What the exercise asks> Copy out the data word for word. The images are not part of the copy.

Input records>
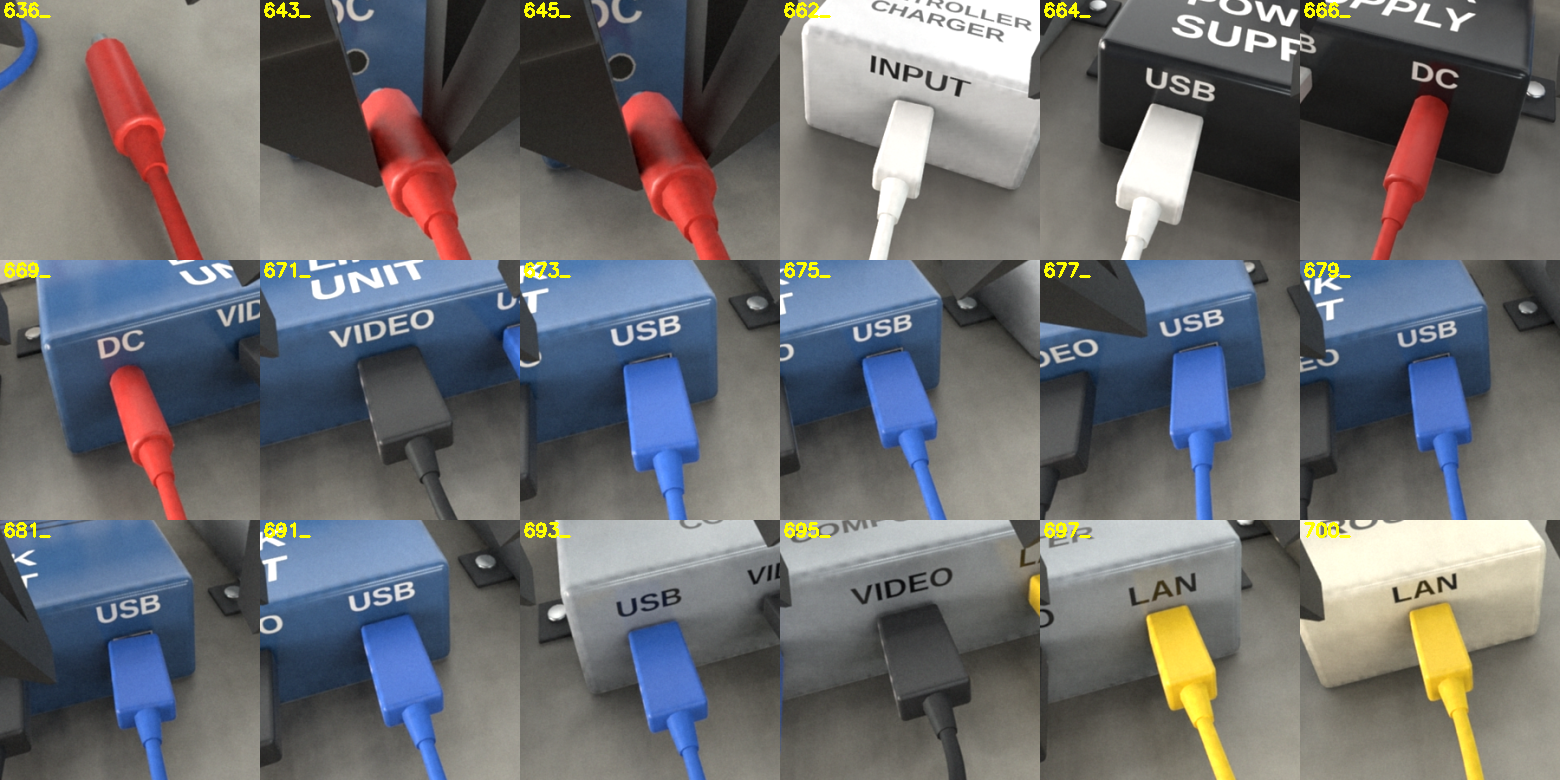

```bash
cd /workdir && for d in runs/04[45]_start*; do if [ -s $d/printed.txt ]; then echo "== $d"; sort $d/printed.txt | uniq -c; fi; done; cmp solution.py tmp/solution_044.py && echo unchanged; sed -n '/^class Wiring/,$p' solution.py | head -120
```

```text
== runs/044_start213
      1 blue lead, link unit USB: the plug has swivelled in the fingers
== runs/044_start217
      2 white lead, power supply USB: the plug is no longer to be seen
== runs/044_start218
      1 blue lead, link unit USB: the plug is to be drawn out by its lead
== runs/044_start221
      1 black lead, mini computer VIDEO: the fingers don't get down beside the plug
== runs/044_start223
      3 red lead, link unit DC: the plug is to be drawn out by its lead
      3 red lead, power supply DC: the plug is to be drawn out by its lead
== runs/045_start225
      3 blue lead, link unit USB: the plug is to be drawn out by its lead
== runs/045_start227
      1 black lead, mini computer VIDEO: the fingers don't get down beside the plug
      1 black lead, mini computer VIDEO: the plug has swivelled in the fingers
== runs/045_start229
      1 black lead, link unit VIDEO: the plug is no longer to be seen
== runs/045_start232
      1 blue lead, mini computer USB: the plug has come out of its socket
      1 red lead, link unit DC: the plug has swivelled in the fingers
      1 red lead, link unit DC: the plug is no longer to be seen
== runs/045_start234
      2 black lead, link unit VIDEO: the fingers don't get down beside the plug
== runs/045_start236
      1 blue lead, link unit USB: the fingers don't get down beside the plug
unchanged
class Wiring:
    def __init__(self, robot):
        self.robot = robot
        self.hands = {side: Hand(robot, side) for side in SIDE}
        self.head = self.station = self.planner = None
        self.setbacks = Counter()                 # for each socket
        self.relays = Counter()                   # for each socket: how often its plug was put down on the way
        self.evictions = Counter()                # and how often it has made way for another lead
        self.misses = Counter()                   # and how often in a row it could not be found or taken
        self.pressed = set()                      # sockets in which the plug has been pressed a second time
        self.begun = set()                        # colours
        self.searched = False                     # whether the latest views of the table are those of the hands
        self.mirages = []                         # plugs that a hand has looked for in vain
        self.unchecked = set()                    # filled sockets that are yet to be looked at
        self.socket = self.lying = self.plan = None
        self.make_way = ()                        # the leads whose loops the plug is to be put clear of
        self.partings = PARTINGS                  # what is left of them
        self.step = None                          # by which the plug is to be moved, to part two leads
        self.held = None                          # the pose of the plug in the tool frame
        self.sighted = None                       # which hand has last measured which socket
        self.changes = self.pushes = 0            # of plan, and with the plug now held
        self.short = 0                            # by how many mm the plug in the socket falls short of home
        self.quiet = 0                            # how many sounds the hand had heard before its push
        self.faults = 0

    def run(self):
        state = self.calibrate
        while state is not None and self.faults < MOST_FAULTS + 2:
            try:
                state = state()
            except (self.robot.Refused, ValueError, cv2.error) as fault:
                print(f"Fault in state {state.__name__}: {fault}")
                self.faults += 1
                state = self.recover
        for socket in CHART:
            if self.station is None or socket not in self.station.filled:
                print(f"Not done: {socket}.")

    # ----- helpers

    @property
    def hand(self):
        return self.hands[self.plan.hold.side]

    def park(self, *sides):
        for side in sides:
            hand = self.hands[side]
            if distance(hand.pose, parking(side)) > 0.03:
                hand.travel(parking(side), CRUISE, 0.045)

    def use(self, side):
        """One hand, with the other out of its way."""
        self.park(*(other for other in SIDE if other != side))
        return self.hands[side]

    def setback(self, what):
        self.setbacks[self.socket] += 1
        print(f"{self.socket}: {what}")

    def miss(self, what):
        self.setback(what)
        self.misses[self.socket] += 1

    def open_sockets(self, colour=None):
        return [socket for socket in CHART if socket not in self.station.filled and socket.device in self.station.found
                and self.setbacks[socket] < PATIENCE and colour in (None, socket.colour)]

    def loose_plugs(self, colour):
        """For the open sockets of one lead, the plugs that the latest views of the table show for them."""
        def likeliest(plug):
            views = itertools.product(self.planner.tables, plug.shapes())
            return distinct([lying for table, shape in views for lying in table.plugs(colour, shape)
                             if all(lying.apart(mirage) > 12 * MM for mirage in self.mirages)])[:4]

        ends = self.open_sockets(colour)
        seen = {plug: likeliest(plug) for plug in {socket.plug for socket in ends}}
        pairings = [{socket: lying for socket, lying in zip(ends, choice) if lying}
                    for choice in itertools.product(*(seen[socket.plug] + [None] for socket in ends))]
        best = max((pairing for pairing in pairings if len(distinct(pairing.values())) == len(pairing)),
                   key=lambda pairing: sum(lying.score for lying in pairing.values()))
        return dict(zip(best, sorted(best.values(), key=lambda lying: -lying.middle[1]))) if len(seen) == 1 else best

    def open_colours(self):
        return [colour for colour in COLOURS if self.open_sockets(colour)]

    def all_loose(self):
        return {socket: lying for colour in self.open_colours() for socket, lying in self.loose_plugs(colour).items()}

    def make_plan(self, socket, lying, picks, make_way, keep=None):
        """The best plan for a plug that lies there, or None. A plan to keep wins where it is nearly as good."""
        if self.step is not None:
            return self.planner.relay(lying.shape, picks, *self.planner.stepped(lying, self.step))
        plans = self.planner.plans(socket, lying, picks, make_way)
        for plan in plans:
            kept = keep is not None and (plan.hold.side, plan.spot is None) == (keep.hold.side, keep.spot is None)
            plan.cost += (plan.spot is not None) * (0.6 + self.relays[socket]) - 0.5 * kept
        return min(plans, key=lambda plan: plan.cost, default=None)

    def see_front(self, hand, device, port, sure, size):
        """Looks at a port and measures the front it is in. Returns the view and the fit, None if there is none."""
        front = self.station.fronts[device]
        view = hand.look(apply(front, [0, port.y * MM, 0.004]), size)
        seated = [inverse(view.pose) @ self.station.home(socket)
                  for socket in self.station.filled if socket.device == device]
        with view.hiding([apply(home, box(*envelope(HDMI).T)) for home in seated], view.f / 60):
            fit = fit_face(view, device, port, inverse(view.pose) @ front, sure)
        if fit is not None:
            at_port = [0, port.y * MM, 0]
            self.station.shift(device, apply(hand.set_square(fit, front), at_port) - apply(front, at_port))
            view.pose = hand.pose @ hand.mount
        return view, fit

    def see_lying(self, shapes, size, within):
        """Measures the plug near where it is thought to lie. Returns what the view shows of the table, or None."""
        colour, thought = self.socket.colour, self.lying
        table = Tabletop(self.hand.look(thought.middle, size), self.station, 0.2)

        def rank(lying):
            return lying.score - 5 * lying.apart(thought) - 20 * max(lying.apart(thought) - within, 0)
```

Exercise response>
```bash
cd /workdir && for d in runs/04[45]_start*; do if [ -s $d/printed.txt ]; then echo "== $d"; sort $d/printed.txt | uniq -c; fi; done; cmp solution.py tmp/solution_044.py && echo unchanged; sed -n '/^class Wiring/,$p' solution.py | head -120
```

```text
== runs/044_start213
      1 blue lead, link unit USB: the plug has swivelled in the fingers
== runs/044_start217
      2 white lead, power supply USB: the plug is no longer to be seen
== runs/044_start218
      1 blue lead, link unit USB: the plug is to be drawn out by its lead
== runs/044_start221
      1 black lead, mini computer VIDEO: the fingers don't get down beside the plug
== runs/044_start223
      3 red lead, link unit DC: the plug is to be drawn out by its lead
      3 red lead, power supply DC: the plug is to be drawn out by its lead
== runs/045_start225
      3 blue lead, link unit USB: the plug is to be drawn out by its lead
== runs/045_start227
      1 black lead, mini computer VIDEO: the fingers don't get down beside the plug
      1 black lead, mini computer VIDEO: the plug has swivelled in the fingers
== runs/045_start229
      1 black lead, link unit VIDEO: the plug is no longer to be seen
== runs/045_start232
      1 blue lead, mini computer USB: the plug has come out of its socket
      1 red lead, link unit DC: the plug has swivelled in the fingers
      1 red lead, link unit DC: the plug is no longer to be seen
== runs/045_start234
      2 black lead, link unit VIDEO: the fingers don't get down beside the plug
== runs/045_start236
      1 blue lead, link unit USB: the fingers don't get down beside the plug
unchanged
class Wiring:
    def __init__(self, robot):
        self.robot = robot
        self.hands = {side: Hand(robot, side) for side in SIDE}
        self.head = self.station = self.planner = None
        self.setbacks = Counter()                 # for each socket
        self.relays = Counter()                   # for each socket: how often its plug was put down on the way
        self.evictions = Counter()                # and how often it has made way for another lead
        self.misses = Counter()                   # and how often in a row it could not be found or taken
        self.pressed = set()                      # sockets in which the plug has been pressed a second time
        self.begun = set()                        # colours
        self.searched = False                     # whether the latest views of the table are those of the hands
        self.mirages = []                         # plugs that a hand has looked for in vain
        self.unchecked = set()                    # filled sockets that are yet to be looked at
        self.socket = self.lying = self.plan = None
        self.make_way = ()                        # the leads whose loops the plug is to be put clear of
        self.partings = PARTINGS                  # what is left of them
        self.step = None                          # by which the plug is to be moved, to part two leads
        self.held = None                          # the pose of the plug in the tool frame
        self.sighted = None                       # which hand has last measured which socket
        self.changes = self.pushes = 0            # of plan, and with the plug now held
        self.short = 0                            # by how many mm the plug in the socket falls short of home
        self.quiet = 0                            # how many sounds the hand had heard before its push
        self.faults = 0

    def run(self):
        state = self.calibrate
        while state is not None and self.faults < MOST_FAULTS + 2:
            try:
                state = state()
            except (self.robot.Refused, ValueError, cv2.error) as fault:
                print(f"Fault in state {state.__name__}: {fault}")
                self.faults += 1
                state = self.recover
        for socket in CHART:
            if self.station is None or socket not in self.station.filled:
                print(f"Not done: {socket}.")

    # ----- helpers

    @property
    def hand(self):
        return self.hands[self.plan.hold.side]

    def park(self, *sides):
        for side in sides:
            hand = self.hands[side]
            if distance(hand.pose, parking(side)) > 0.03:
                hand.travel(parking(side), CRUISE, 0.045)

    def use(self, side):
        """One hand, with the other out of its way."""
        self.park(*(other for other in SIDE if other != side))
        return self.hands[side]

    def setback(self, what):
        self.setbacks[self.socket] += 1
        print(f"{self.socket}: {what}")

    def miss(self, what):
        self.setback(what)
        self.misses[self.socket] += 1

    def open_sockets(self, colour=None):
        return [socket for socket in CHART if socket not in self.station.filled and socket.device in self.station.found
                and self.setbacks[socket] < PATIENCE and colour in (None, socket.colour)]

    def loose_plugs(self, colour):
        """For the open sockets of one lead, the plugs that the latest views of the table show for them."""
        def likeliest(plug):
            views = itertools.product(self.planner.tables, plug.shapes())
            return distinct([lying for table, shape in views for lying in table.plugs(colour, shape)
                             if all(lying.apart(mirage) > 12 * MM for mirage in self.mirages)])[:4]

        ends = self.open_sockets(colour)
        seen = {plug: likeliest(plug) for plug in {socket.plug for socket in ends}}
        pairings = [{socket: lying for socket, lying in zip(ends, choice) if lying}
                    for choice in itertools.product(*(seen[socket.plug] + [None] for socket in ends))]
        best = max((pairing for pairing in pairings if len(distinct(pairing.values())) == len(pairing)),
                   key=lambda pairing: sum(lying.score for lying in pairing.values()))
        return dict(zip(best, sorted(best.values(), key=lambda lying: -lying.middle[1]))) if len(seen) == 1 else best

    def open_colours(self):
        return [colour for colour in COLOURS if self.open_sockets(colour)]

    def all_loose(self):
        return {socket: lying for colour in self.open_colours() for socket, lying in self.loose_plugs(colour).items()}

    def make_plan(self, socket, lying, picks, make_way, keep=None):
        """The best plan for a plug that lies there, or None. A plan to keep wins where it is nearly as good."""
        if self.step is not None:
            return self.planner.relay(lying.shape, picks, *self.planner.stepped(lying, self.step))
        plans = self.planner.plans(socket, lying, picks, make_way)
        for plan in plans:
            kept = keep is not None and (plan.hold.side, plan.spot is None) == (keep.hold.side, keep.spot is None)
            plan.cost += (plan.spot is not None) * (0.6 + self.relays[socket]) - 0.5 * kept
        return min(plans, key=lambda plan: plan.cost, default=None)

    def see_front(self, hand, device, port, sure, size):
        """Looks at a port and measures the front it is in. Returns the view and the fit, None if there is none."""
        front = self.station.fronts[device]
        view = hand.look(apply(front, [0, port.y * MM, 0.004]), size)
        seated = [inverse(view.pose) @ self.station.home(socket)
                  for socket in self.station.filled if socket.device == device]
        with view.hiding([apply(home, box(*envelope(HDMI).T)) for home in seated], view.f / 60):
            fit = fit_face(view, device, port, inverse(view.pose) @ front, sure)
        if fit is not None:
            at_port = [0, port.y * MM, 0]
            self.station.shift(device, apply(hand.set_square(fit, front), at_port) - apply(front, at_port))
            view.pose = hand.pose @ hand.mount
        return view, fit

    def see_lying(self, shapes, size, within):
        """Measures the plug near where it is thought to lie. Returns what the view shows of the table, or None."""
        colour, thought = self.socket.colour, self.lying
        table = Tabletop(self.hand.look(thought.middle, size), self.station, 0.2)

        def rank(lying):
            return lying.score - 5 * lying.apart(thought) - 20 * max(lying.apart(thought) - within, 0)
```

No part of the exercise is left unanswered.